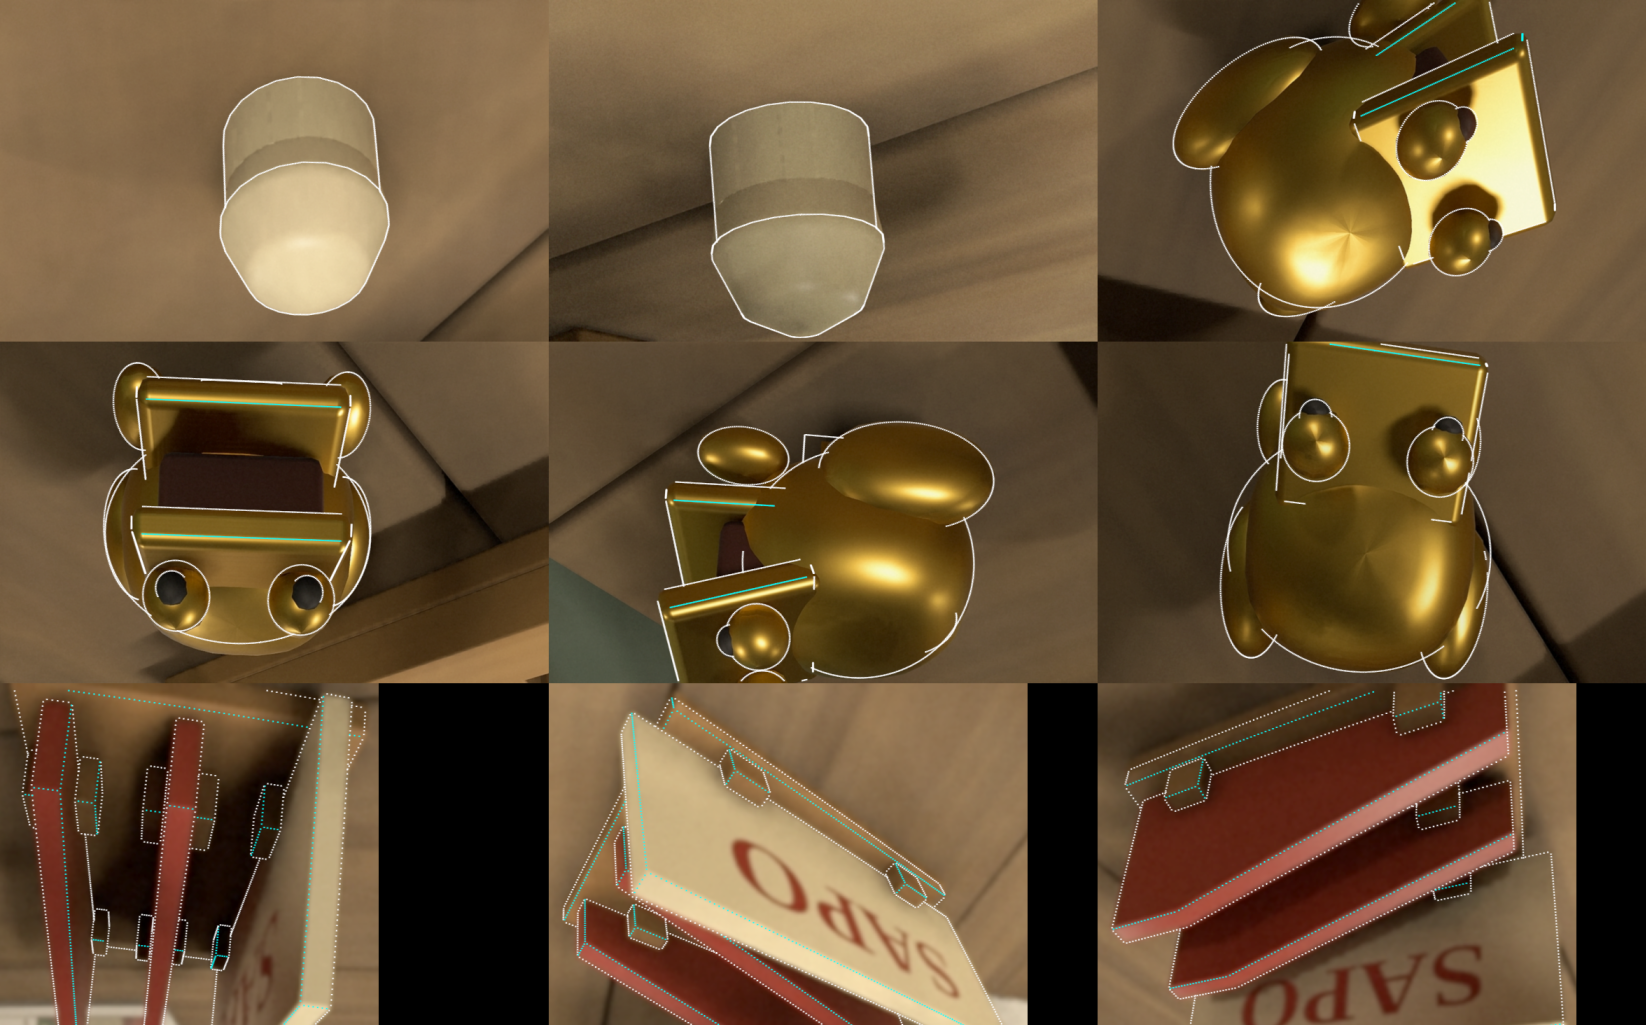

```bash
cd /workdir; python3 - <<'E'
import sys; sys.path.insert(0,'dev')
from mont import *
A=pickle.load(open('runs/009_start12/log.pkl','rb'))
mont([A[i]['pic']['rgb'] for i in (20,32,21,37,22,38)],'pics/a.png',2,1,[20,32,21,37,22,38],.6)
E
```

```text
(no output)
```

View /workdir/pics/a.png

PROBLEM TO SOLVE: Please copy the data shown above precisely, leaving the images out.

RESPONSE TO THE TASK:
```bash
cd /workdir; python3 - <<'E'
import sys; sys.path.insert(0,'dev')
from mont import *
A=pickle.load(open('runs/009_start12/log.pkl','rb'))
mont([A[i]['pic']['rgb'] for i in (20,32,21,37,22,38)],'pics/a.png',2,1,[20,32,21,37,22,38],.6)
E
```

```text
(no output)
```

View /workdir/pics/a.png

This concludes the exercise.